En sens inverse, des tendances minoritaires en théorie économique se
sont régulièrement exprimées à l'aide d'une mathématisation explicite et,
dans quelques cas, vigoureusement élaborée. Les néo-marxistes et les
néo-ricardiens ont hérité de Marx lui-même l'intérêt que celui-ci, au
moment de rédiger Le Capital, s'était découvert pour les systèmes
d'équations simultanées (avant même Walras, donc, mais chez Marx, les
équations ne concernent encore que le côté de l'offre ou de la
production).

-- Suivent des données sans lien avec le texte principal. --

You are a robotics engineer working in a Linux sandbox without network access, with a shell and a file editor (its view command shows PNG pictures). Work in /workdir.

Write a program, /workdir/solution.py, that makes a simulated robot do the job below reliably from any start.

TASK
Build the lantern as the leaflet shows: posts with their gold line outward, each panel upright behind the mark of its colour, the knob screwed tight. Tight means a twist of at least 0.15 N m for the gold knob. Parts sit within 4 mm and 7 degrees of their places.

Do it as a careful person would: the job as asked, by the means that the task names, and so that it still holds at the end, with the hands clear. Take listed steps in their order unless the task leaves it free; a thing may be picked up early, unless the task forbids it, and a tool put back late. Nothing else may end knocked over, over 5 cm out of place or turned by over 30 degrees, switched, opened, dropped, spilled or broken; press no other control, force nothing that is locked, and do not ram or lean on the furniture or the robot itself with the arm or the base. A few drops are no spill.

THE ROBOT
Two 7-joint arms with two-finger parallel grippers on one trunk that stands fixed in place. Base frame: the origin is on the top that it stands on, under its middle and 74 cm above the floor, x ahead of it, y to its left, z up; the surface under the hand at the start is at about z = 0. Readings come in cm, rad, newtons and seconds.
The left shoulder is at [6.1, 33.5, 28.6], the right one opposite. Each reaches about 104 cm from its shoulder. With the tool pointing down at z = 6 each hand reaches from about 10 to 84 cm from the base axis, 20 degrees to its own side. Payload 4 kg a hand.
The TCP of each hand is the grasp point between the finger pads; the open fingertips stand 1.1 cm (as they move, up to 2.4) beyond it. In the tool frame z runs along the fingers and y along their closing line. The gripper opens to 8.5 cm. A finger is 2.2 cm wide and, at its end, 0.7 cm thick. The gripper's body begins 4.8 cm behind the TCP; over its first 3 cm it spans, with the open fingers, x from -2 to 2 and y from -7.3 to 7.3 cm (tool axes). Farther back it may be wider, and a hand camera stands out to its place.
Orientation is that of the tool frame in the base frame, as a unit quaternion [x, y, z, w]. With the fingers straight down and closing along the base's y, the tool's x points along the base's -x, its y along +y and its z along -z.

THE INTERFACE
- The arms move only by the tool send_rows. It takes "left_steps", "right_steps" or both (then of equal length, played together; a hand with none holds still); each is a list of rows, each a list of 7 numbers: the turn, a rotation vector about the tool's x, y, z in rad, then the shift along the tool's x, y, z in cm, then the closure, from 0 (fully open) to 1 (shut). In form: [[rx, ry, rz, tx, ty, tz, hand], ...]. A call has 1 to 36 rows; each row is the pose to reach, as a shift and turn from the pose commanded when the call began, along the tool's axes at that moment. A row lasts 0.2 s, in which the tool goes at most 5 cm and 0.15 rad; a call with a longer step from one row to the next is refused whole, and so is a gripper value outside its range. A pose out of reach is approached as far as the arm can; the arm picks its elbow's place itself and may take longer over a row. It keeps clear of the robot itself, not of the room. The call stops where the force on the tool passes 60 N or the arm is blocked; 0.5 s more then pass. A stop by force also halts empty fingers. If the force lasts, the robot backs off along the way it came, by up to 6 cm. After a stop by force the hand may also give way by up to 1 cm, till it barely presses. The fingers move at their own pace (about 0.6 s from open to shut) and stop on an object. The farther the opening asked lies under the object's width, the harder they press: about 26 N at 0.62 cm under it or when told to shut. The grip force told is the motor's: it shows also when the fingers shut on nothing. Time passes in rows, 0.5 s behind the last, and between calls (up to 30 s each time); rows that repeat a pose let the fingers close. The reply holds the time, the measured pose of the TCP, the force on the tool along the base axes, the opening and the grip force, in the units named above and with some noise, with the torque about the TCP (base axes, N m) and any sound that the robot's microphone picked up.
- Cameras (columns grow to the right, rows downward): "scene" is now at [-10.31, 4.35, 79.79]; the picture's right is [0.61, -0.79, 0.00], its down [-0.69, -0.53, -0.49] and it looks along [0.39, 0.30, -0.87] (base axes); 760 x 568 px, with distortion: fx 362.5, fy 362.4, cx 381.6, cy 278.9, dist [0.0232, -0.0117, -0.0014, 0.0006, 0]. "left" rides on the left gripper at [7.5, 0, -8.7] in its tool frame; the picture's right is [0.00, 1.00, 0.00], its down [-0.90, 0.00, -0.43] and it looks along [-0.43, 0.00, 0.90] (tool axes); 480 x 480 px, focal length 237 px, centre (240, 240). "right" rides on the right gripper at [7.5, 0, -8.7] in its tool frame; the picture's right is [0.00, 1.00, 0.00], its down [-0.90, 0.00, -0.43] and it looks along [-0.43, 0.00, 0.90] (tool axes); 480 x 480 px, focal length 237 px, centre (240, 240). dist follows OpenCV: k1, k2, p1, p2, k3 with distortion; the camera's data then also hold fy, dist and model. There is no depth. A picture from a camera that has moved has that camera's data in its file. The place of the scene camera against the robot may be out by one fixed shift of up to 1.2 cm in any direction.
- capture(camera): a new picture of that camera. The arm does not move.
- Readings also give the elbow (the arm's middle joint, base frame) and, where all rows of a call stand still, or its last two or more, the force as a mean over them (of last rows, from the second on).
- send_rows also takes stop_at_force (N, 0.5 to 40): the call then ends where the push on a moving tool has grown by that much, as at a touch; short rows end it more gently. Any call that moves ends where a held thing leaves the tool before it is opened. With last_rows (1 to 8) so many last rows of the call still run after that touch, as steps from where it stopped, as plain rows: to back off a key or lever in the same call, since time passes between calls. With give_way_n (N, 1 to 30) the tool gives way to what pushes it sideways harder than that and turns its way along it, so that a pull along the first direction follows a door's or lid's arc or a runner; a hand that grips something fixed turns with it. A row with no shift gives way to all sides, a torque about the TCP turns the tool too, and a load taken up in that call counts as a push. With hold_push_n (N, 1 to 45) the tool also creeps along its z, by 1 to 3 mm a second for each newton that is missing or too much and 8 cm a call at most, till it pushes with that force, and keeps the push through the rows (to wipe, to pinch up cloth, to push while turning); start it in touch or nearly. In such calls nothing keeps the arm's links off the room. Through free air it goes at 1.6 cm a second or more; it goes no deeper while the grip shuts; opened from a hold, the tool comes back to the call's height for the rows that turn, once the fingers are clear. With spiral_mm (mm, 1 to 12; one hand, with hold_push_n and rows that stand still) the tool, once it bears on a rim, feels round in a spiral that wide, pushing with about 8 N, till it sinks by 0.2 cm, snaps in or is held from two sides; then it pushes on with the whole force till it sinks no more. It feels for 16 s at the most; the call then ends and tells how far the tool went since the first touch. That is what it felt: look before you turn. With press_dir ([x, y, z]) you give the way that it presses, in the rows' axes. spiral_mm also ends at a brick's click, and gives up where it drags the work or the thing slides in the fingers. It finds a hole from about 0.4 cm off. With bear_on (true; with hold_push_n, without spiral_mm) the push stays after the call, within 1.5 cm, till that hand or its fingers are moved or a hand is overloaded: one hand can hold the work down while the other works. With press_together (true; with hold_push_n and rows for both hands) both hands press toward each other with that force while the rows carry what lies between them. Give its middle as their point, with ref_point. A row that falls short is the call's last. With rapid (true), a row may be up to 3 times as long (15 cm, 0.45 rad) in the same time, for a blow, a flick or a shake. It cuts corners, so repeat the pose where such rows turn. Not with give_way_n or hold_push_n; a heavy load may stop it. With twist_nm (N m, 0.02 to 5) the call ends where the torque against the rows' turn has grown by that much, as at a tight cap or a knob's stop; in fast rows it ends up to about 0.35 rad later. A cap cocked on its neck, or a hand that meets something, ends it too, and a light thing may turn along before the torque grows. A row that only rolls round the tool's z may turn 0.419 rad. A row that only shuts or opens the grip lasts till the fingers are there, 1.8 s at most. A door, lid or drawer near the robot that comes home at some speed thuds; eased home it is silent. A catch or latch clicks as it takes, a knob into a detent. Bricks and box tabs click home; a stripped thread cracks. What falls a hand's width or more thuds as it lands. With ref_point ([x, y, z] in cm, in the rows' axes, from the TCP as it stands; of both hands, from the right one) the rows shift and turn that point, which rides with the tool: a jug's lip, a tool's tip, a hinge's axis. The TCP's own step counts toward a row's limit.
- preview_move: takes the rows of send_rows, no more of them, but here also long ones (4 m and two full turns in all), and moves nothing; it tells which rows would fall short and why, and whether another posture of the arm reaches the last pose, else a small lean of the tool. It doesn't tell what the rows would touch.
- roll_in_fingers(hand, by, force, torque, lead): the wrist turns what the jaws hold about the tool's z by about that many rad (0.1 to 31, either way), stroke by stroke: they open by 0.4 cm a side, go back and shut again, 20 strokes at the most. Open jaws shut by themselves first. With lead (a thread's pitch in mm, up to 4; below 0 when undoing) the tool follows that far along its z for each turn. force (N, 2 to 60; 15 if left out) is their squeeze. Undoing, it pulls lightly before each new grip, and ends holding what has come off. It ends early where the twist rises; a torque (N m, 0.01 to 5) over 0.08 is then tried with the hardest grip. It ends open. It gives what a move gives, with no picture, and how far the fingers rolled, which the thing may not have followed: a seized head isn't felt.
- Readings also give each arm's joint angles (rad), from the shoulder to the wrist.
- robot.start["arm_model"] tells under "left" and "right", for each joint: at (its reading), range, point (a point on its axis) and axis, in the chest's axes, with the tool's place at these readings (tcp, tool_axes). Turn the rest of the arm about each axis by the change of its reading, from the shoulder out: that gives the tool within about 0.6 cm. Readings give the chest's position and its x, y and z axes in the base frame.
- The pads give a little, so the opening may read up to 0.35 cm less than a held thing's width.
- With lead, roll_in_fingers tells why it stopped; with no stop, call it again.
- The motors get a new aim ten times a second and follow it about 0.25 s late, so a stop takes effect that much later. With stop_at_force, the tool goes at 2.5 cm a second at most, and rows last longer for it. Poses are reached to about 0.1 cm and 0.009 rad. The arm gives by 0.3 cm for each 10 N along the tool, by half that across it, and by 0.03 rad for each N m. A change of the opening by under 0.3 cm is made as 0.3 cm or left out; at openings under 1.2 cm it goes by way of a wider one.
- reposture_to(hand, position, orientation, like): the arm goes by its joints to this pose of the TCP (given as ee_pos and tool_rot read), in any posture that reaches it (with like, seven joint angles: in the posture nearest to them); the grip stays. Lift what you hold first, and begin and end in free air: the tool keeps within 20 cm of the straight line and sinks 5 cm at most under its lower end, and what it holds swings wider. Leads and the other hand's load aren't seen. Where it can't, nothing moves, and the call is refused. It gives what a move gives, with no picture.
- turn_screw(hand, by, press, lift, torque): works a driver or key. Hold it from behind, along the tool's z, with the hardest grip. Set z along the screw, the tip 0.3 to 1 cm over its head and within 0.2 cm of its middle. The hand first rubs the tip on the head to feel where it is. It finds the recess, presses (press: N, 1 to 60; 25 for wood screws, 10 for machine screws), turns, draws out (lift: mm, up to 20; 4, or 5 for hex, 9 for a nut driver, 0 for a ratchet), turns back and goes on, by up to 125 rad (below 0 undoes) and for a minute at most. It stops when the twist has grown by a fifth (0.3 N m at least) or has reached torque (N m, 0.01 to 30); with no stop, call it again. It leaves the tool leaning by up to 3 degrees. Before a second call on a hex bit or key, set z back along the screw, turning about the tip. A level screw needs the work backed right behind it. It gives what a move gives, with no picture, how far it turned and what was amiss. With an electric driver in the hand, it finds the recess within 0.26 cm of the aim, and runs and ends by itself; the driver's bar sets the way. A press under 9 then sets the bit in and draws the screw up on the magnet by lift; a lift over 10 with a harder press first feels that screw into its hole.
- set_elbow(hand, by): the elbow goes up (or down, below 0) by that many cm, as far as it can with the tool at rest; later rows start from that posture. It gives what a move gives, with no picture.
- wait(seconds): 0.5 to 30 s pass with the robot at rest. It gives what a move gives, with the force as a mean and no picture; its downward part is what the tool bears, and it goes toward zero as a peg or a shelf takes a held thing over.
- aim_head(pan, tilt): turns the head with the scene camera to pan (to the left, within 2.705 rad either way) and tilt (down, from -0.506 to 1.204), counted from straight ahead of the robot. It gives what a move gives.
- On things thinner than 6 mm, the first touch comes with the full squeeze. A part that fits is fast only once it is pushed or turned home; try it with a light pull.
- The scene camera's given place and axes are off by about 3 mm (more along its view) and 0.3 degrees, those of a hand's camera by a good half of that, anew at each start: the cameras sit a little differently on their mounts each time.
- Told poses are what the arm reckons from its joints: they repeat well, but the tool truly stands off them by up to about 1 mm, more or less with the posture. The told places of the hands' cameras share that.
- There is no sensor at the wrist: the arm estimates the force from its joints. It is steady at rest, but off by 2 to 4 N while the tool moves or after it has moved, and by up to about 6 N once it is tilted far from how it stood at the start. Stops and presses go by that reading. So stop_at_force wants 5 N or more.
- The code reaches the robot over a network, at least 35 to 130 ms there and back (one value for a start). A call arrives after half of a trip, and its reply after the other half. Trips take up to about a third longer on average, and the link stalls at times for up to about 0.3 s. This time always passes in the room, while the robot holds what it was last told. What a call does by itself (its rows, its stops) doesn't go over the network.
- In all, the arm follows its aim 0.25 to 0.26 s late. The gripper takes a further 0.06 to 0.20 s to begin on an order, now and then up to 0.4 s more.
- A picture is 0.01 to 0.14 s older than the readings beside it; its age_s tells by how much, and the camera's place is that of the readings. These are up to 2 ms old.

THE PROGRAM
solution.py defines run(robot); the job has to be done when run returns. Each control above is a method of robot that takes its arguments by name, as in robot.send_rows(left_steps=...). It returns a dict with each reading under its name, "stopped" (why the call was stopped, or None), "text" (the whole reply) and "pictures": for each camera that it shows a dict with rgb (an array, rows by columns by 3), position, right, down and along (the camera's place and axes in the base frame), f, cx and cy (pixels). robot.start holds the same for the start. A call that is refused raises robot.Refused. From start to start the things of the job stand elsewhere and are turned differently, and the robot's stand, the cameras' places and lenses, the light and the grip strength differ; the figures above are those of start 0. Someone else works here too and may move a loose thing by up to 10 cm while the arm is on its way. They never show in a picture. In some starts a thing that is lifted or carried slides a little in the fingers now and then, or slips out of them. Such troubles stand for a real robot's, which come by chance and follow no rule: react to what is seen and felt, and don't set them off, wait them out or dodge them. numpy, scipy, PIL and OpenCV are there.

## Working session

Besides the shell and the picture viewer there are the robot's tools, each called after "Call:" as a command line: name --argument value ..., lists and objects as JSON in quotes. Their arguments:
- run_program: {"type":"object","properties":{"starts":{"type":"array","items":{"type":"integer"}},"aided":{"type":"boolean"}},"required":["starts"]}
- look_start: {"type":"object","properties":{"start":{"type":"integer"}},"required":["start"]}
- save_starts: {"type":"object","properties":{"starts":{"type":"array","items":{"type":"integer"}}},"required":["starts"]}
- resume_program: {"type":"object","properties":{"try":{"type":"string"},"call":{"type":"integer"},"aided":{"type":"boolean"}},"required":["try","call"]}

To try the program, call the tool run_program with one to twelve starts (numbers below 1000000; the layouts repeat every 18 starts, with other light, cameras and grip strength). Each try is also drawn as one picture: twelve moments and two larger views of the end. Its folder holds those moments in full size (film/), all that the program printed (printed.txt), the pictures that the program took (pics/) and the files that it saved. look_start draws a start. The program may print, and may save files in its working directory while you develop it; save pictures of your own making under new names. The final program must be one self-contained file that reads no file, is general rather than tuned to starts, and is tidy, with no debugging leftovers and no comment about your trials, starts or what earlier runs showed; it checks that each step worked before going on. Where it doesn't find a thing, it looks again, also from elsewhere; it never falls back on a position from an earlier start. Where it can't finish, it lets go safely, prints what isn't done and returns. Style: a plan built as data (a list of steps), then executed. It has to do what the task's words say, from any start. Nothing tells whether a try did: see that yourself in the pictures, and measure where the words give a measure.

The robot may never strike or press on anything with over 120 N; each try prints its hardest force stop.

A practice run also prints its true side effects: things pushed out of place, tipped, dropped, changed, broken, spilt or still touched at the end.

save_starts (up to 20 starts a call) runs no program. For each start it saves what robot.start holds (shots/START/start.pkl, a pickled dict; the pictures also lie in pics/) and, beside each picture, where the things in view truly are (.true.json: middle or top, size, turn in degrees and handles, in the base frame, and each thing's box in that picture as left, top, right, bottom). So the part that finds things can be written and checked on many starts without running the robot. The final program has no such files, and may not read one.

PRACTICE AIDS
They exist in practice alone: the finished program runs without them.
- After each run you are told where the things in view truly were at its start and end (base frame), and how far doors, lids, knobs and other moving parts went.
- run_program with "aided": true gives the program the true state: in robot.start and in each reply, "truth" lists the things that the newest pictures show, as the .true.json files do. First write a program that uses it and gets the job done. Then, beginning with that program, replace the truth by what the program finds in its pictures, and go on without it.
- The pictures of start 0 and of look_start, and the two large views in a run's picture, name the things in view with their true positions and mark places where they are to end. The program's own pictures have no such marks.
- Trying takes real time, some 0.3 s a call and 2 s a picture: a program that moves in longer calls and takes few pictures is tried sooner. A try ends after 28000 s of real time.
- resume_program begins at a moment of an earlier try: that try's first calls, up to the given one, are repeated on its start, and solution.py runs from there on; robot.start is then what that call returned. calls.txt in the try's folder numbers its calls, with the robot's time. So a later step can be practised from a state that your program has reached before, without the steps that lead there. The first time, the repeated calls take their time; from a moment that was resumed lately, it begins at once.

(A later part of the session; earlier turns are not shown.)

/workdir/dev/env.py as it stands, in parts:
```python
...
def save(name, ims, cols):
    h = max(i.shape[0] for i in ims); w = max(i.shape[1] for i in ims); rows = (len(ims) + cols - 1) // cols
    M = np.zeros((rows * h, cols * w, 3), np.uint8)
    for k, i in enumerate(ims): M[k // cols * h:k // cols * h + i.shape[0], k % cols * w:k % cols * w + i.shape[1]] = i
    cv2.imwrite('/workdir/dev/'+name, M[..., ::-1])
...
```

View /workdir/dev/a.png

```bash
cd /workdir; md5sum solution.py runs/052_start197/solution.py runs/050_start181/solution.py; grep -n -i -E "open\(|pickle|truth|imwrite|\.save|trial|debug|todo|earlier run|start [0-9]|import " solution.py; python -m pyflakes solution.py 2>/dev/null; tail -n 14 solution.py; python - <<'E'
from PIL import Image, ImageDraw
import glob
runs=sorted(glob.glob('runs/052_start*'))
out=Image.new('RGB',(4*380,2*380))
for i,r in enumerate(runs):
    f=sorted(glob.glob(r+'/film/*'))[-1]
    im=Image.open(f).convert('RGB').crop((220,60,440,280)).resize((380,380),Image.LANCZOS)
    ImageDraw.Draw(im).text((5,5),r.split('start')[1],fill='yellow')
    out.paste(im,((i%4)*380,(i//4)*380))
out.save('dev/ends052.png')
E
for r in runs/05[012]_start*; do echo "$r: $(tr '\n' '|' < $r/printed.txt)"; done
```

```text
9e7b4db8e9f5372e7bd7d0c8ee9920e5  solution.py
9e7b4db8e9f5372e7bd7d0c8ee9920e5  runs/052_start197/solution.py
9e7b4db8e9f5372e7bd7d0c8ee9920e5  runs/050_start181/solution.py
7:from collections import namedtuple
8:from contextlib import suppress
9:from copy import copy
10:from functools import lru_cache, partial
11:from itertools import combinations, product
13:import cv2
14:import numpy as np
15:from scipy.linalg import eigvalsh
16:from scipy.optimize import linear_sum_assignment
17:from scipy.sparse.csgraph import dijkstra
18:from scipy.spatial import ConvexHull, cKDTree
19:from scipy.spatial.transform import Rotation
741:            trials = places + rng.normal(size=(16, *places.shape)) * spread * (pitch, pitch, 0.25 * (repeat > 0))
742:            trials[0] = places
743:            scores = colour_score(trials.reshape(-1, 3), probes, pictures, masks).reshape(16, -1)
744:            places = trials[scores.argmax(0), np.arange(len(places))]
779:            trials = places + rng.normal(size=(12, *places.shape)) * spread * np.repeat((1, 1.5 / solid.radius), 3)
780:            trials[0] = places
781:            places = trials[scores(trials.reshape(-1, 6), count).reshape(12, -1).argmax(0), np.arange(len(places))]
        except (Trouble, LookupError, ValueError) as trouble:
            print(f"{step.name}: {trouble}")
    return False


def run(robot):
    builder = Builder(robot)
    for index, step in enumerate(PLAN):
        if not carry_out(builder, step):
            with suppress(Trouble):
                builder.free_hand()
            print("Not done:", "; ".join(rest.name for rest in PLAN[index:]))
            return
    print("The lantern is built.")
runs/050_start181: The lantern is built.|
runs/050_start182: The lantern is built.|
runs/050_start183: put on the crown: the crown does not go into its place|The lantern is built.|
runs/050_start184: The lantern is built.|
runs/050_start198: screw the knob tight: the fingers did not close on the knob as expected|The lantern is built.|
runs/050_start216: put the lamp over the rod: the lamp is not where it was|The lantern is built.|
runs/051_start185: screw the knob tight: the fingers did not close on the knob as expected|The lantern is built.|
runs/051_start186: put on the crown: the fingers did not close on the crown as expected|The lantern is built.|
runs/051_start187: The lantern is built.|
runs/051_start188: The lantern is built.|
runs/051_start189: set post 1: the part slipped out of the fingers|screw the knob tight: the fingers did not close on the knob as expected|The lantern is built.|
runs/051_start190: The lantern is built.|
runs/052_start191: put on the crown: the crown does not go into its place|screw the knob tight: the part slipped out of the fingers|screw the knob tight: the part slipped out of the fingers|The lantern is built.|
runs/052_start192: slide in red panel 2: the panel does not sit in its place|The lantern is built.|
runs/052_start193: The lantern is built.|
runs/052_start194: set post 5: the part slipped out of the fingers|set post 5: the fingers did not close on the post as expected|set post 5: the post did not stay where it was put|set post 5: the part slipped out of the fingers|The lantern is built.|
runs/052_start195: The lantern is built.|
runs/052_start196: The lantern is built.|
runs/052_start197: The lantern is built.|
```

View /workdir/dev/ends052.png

Ces différents auteurs partent d'une intuition élémentaire:
les marchandises servent tantôt à se produire elles-mêmes, tantôt à en
produire d'autres, tantôt seulement à être consommées. Pour cerner
d'un seul coup les différents cas possibles, et aussi pour tirer de cette
banalité première des conséquences moins évidentes en matière de
salaire et de répartition, les néo-ricardiens et les néo-marxistes ont pris
l'habitude de représenter la production à l'aide de coefficients aij
indiquant, pour chaque couple de marchandises i et j, quelle est la
quantité de j requise pour produire une unité de i. Cette représentation
proportionnelle, ou linéaire, de la production est sans doute trop simple,
elle est même fausse dans de nombreux cas d'espèce; mais elle fait
faire un premier pas vers la compréhension des phénomènes, et les
3 Dans sa livraison d'octobre 1999, la revue Economics and Philosophy consacre plusieurs articles à
l'énigmatique "théorème" de Coase, et l'un d'eux (par M.M. MacKelvey et Page) parvient à lui donner
un sens à la fois précis et général au prix d'un minimum de formalisation mathématique.